Hay que aprovechar el debate abierto en torno del presupuesto que ejercen los órganos autónomos del Estado para discutir el papel que han de jugar en el país: su diseño, su conformación y lo que esperamos de cada uno de ellos. Nos debemos esa deliberación, pues de ella depende el tipo de régimen que necesitamos forjar para el resto de este siglo.

Decir que los órganos autónomos deben cancelarse porque cuestan mucho es una ligereza. Tan inaceptable como intentar diseñar el futuro a partir de las condiciones políticas actuales, pues no siempre habrá una mayoría tan amplia como la de ahora ni el presidente Andrés Manuel López Obrador gobernará más de seis años. De modo que nadie sensato querría congelar el resto de la historia en una especie de presente eterno, según el cual es innecesario contar con órganos electorales fuertes porque el gobierno ha prometido no hacer fraudes, o eliminar las comisiones de derechos humanos porque ha jurado respetarlos, o borrar del mapa el Sistema Nacional de Transparencia porque el jefe de Estado ha decidido encarnar esa política, entre un largo etcétera de situaciones que cambiarán inexorablemente en menos de seis años o quizás antes.

Esos órganos fueron naciendo, en efecto, para ir cercenando espacios de poder al viejo presidencialismo omnímodo. Se concibieron y se diseñaron para evitar que el presidente tomara todas las decisiones en áreas clave del Estado mexicano: desde el control de la política monetaria hasta la regulación de la competencia económica, pasando por una larga lista de temas especialmente conflictivos que, en su momento, se quisieron aislar y proteger deliberadamente de la influencia del Ejecutivo. No nacieron para pactar ni someterse a nadie, sino para garantizar, sí, que el Ejecutivo se mantuviera al margen de sus decisiones. De aquí que la creación de cada uno de ellos fuera celebrada, en su momento, como una conquista democrática.

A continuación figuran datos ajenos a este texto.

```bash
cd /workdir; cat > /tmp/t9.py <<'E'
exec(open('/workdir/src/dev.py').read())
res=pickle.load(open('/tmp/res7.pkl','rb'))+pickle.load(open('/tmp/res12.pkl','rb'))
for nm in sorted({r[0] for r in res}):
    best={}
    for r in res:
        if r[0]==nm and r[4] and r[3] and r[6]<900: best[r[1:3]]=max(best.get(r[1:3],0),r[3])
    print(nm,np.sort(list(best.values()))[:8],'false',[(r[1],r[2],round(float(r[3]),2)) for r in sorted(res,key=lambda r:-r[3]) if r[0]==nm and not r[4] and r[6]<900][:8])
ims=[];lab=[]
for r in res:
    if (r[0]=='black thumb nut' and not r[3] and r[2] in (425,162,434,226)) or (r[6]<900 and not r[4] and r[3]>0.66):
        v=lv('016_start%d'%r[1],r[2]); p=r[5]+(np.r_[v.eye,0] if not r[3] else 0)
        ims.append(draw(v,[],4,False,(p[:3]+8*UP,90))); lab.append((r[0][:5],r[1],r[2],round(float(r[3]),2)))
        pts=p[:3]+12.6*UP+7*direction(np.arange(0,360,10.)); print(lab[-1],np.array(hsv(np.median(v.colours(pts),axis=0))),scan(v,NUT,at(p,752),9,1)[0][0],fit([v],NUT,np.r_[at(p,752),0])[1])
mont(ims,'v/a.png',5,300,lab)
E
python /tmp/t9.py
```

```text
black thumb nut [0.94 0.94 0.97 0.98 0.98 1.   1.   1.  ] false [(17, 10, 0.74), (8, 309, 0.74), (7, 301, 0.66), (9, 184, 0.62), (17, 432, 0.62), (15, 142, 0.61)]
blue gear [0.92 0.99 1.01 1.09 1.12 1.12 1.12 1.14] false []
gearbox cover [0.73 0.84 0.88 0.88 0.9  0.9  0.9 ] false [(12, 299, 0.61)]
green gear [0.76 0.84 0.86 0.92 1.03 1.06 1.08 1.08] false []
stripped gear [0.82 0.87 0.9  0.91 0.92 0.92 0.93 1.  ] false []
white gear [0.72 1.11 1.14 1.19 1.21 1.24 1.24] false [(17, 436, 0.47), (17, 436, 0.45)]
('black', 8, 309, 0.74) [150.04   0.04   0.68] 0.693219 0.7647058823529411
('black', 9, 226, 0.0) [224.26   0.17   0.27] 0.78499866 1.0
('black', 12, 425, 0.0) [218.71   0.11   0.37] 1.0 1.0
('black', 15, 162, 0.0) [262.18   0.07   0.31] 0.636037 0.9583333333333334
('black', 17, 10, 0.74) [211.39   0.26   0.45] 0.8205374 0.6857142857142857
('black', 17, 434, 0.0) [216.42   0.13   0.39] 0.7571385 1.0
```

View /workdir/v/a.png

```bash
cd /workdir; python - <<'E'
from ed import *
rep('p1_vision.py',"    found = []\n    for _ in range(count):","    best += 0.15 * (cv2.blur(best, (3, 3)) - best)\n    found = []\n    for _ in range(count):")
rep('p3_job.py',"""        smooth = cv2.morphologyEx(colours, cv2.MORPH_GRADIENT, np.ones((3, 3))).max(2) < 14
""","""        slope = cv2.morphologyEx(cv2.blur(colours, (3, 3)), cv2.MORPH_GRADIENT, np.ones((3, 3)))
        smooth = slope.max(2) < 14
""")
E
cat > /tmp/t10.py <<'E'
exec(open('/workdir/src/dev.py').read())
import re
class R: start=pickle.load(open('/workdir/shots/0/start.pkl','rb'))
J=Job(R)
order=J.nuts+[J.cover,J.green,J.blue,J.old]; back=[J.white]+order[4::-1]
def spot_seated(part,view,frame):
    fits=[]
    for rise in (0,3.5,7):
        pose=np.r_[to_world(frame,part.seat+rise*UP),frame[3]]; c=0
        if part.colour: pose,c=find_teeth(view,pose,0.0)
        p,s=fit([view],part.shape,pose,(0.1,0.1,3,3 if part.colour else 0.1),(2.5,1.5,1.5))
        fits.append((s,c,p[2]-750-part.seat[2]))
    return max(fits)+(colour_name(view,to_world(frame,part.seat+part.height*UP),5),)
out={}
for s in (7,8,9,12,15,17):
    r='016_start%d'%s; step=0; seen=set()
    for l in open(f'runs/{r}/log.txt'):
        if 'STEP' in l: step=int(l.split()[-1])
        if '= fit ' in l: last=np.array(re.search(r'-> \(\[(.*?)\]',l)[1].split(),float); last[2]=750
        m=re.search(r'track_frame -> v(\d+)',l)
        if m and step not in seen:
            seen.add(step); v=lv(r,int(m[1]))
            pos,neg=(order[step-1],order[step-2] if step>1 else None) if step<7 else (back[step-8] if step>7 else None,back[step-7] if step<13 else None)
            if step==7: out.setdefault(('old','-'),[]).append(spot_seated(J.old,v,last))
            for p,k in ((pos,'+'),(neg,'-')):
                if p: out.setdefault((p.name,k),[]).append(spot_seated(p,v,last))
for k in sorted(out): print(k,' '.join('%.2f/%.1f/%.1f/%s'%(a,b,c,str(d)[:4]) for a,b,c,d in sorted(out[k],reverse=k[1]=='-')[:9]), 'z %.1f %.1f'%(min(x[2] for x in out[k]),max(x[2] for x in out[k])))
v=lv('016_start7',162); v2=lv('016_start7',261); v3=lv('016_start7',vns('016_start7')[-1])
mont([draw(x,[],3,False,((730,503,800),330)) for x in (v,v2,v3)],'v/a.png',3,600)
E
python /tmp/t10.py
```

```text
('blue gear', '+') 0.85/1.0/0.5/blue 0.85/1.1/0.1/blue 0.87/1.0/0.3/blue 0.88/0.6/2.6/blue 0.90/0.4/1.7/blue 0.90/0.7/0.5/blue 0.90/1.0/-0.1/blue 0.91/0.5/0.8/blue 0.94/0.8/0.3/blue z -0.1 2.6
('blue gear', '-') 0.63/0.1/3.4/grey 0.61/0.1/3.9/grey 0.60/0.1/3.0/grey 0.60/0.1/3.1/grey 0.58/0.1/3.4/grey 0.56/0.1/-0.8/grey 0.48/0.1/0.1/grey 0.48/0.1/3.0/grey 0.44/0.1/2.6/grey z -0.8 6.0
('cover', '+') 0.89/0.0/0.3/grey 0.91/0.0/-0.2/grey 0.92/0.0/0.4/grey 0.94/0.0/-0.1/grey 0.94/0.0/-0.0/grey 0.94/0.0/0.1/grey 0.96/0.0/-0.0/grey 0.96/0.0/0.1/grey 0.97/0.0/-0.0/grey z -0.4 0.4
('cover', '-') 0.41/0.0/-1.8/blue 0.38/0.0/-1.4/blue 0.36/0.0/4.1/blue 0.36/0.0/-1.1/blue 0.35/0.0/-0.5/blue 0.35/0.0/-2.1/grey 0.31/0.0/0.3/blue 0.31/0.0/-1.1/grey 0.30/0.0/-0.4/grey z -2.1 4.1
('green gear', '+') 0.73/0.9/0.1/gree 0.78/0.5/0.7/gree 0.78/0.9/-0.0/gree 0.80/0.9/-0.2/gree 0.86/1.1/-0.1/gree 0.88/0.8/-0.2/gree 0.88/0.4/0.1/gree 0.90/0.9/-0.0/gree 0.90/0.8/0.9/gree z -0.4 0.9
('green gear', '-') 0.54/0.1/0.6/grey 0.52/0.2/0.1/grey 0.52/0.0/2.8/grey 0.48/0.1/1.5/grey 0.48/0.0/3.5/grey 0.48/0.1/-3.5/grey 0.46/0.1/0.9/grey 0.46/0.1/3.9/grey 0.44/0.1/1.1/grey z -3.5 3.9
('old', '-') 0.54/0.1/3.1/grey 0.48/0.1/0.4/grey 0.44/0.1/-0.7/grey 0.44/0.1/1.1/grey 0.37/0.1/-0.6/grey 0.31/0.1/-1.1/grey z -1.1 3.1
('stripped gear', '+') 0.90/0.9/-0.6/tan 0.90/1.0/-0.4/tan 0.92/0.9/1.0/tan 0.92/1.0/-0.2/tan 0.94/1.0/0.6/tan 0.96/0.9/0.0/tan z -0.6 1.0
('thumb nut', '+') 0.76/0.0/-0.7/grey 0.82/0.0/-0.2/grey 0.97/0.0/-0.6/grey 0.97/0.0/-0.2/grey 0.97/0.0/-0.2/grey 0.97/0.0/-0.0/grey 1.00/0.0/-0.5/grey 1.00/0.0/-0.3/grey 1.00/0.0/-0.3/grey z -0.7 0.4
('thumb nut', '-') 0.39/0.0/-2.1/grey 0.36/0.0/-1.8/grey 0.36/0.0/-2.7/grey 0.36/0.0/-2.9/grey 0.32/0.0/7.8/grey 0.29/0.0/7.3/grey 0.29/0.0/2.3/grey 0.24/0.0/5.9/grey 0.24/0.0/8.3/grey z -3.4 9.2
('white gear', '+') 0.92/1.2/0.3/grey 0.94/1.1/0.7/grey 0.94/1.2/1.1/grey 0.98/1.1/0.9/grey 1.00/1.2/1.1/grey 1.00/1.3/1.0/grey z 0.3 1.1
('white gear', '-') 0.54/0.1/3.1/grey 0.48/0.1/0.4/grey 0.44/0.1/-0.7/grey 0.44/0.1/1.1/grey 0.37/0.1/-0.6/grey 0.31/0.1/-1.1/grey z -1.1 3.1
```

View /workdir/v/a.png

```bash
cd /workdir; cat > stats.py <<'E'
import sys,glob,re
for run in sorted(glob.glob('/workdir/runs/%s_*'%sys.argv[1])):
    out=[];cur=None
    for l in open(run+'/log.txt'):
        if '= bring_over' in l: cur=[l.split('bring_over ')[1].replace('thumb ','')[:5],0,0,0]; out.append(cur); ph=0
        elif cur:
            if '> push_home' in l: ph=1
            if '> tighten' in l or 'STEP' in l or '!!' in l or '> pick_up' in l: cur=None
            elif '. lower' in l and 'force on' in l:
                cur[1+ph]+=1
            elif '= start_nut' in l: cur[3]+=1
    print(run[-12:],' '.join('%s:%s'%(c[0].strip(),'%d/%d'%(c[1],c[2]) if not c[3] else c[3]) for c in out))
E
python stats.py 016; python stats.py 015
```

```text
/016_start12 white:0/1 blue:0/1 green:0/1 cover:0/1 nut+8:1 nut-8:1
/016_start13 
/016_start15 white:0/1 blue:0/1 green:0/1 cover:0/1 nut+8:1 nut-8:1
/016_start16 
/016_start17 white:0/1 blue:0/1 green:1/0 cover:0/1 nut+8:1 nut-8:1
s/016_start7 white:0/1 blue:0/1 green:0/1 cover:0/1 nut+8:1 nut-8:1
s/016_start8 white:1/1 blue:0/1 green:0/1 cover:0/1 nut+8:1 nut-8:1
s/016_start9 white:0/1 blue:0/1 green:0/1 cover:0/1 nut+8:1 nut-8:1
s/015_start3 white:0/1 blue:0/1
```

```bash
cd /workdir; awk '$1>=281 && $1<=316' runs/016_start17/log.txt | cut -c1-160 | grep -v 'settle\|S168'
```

No obstante, hoy están en el banquillo de los acusados por su costo, pero también, de un lado, por el discurso profundamente crítico que ha enderezado en su contra el presidente con mayor legitimidad política que haya tenido la historia reciente del país; y de otro, por su conformación facciosa original y por sus errores y sus excesos propios. Esos órganos, que nacieron para fortalecer y dejar fuera de duda las decisiones tomadas por el Estado mexicano en temas torales de la vida pública, aparecen hoy como entidades débiles, controladas y/o amenazadas por los poderes Legislativo y Ejecutivo de la federación.

Sus titulares se duelen de la falta de recursos con la que afrontarán el año fiscal que corre y temen que venga una embestida legislativa que los vaya minando o incluso eliminando, como ya sucedió con el Instituto Nacional de Evaluación Educativa. Y tendrían razón, si el único criterio fuera recortar, como si solo importara el presupuesto. Pero si el propósito es fortalecer en serio un Estado social y democrático de largo aliento, que no dependa de una sola persona y que sea capaz de resistir los cambios que sobrevendrán de todos modos, entonces la mirada debe moverse hacia la revisión, la depuración y la consolidación a fondo de esos órganos autónomos.

Dice el refrán que nadie sabe para quien trabaja. Pero aquí sí sabemos: si el presidente López Obrador o la mayoría de su partido optaran por debilitarlos para ganar mayor poder mientras gobiernan o por someterlos hasta volverlos inútiles —en vez de conjurar definitivamente que haya reparto de cuotas y de cuates en su conformación y de garantizar que cumplan cabalmente con su cometido bajo el mayor escrutinio público y no solo partidario— habrían sembrado el terreno de la vuelta al presidencialismo que hizo tanto daño a México. Volvamos a esa discusión. Pero volvamos a ella para rescatar la democracia que soñamos.